Submitted July 3, 2007; Revised November 21, 2007; Accepted December 10, 2007
Monitoring Editor: Jeffrey Brodsky

McKusick–Kaufman syndrome (MKKS) is a recessively inherited human genetic disease characterized by several developmental anomalies. Mutations in the MKKS gene also cause Bardet–Biedl syndrome (BBS), a genetically heterogeneous disorder with pleiotropic symptoms. However, little is known about how MKKS mutations lead to disease. Here, we show that disease-causing mutants of MKKS are rapidly degraded via the ubiquitin–proteasome pathway in a manner dependent on HSC70 interacting protein (CHIP), a chaperone-dependent ubiquitin ligase.
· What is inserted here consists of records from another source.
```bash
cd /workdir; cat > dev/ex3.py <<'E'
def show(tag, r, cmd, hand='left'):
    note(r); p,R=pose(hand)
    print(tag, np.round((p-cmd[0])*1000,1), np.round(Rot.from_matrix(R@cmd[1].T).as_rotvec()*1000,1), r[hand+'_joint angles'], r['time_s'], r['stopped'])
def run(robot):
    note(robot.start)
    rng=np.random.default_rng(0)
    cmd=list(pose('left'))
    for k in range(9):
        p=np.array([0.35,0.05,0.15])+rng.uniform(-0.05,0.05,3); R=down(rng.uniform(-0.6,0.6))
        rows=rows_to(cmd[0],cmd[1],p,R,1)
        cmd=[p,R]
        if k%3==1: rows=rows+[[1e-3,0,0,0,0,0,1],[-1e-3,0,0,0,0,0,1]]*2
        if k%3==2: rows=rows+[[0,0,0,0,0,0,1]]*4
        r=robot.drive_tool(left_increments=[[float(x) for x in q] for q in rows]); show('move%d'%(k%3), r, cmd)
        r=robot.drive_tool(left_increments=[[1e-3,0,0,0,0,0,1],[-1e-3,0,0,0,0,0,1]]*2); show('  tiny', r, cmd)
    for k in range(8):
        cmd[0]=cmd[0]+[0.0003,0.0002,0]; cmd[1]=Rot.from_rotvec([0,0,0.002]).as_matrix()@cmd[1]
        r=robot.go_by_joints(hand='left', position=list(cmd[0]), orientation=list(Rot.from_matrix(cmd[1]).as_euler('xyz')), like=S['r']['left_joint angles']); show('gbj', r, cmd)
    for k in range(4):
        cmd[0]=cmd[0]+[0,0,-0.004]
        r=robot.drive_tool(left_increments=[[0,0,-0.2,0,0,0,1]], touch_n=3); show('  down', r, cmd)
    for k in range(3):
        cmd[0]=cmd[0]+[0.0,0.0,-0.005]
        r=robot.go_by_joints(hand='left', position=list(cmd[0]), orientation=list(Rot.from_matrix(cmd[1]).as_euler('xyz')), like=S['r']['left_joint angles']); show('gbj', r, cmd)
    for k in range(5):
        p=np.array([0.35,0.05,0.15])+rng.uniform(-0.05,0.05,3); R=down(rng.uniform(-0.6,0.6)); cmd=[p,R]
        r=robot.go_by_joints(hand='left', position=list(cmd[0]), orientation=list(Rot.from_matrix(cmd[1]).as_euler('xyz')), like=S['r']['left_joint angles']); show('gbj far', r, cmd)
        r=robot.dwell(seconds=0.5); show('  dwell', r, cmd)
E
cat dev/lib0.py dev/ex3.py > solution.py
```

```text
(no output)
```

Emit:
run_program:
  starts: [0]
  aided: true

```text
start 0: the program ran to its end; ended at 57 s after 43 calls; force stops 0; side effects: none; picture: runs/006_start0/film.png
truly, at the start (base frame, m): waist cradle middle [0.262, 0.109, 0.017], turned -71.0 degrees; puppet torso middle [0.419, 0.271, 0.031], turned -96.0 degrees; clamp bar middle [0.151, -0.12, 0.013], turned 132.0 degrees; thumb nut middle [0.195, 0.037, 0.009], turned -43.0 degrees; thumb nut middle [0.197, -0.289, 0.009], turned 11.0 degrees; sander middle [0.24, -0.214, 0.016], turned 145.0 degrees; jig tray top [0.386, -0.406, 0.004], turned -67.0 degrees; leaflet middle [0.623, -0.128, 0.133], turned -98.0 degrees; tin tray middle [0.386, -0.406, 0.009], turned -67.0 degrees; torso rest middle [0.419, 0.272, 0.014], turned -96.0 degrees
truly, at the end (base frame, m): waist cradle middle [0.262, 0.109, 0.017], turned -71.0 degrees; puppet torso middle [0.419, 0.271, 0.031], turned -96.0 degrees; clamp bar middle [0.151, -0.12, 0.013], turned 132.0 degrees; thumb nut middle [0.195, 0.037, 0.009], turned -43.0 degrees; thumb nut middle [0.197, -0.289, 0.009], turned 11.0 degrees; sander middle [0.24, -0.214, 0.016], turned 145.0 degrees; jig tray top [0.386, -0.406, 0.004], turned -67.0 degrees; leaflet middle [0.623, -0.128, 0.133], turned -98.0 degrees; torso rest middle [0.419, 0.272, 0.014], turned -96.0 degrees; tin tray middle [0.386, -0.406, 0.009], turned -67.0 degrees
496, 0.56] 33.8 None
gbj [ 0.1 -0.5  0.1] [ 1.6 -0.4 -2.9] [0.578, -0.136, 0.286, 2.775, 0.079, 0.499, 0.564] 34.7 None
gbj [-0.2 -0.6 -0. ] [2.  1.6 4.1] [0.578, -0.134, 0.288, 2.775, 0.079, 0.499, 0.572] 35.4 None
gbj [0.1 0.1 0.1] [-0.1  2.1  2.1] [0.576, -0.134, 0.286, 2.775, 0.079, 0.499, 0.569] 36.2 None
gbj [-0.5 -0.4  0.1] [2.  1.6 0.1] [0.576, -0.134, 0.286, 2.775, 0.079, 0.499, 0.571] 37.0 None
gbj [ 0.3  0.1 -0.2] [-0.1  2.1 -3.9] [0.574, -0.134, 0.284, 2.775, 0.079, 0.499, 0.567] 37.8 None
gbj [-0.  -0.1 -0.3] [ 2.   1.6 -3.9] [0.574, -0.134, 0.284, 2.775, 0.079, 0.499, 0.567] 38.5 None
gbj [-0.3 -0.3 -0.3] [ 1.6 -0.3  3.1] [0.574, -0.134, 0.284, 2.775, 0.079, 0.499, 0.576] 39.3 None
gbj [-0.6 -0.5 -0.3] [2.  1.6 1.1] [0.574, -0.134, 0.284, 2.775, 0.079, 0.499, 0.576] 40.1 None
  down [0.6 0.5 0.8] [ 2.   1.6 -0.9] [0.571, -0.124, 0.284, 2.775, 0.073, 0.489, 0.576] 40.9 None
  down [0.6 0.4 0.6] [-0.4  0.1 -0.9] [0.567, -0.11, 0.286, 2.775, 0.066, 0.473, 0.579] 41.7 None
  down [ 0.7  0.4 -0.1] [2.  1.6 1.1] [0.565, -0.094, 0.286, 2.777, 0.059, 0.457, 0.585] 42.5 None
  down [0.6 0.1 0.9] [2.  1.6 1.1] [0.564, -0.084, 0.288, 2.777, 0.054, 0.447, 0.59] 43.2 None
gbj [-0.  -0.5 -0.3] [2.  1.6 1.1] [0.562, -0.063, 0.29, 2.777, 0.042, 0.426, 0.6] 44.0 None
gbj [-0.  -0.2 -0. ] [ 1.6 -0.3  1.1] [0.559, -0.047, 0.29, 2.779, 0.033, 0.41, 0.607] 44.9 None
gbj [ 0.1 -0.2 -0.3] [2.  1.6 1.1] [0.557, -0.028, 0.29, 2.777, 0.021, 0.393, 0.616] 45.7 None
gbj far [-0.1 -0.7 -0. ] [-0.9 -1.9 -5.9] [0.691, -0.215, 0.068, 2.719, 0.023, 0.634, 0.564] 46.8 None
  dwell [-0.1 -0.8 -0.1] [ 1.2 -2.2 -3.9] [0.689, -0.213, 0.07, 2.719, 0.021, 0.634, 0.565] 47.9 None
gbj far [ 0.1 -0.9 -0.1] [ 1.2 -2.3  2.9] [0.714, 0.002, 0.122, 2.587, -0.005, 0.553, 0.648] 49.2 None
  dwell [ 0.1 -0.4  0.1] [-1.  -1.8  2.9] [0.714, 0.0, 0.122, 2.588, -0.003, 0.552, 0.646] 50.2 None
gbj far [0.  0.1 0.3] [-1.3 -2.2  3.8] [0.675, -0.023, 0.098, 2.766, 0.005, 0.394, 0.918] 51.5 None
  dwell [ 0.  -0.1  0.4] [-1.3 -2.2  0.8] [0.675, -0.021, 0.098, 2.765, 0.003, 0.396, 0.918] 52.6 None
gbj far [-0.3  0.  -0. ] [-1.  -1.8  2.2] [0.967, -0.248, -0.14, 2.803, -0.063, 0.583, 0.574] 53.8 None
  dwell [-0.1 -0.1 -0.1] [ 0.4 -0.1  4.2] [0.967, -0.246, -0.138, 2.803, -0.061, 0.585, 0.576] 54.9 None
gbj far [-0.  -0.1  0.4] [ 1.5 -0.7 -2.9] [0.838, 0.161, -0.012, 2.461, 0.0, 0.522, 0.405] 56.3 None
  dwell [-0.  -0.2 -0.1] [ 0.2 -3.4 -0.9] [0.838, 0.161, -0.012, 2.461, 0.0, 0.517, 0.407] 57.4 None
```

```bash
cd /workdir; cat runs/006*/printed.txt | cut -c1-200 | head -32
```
Although wild-type MKKS quickly shuttles between the centrosome and cytosol in living cells, the rapidly degraded mutants often fail to localize to the centrosome. Inhibition of proteasome functions causes MKKS mutants to form insoluble structures at the centrosome. CHIP and partner chaperones, including heat-shock protein (HSP)70/heat-shock cognate 70 and HSP90, strongly recognize MKKS mutants. Modest knockdown of CHIP by RNA interference moderately inhibited the degradation of MKKS mutants. These results indicate that the MKKS mutants have an abnormal conformation and that chaperone-dependent degradation mediated by CHIP is a key feature of MKKS/BBS diseases.

Address correspondence to: Hiroshi Kubota (hkubota{at}frontier.kyoto-u.ac.jp)

Abbreviations used: BBS, Bardet–Biedl syndrome; CCT, chaperonin containing t-complex polypeptide 1; CHIP, carboxy terminus of HSC70 interacting protein; ER, endoplasmic reticulum; FRAP, fluorescence recover after photobleaching; FLIP, fluorescence loss in photobleaching; HSP60, 60-kDa heat-shock protein.; MKKS, McKusick–Kaufman syndrome.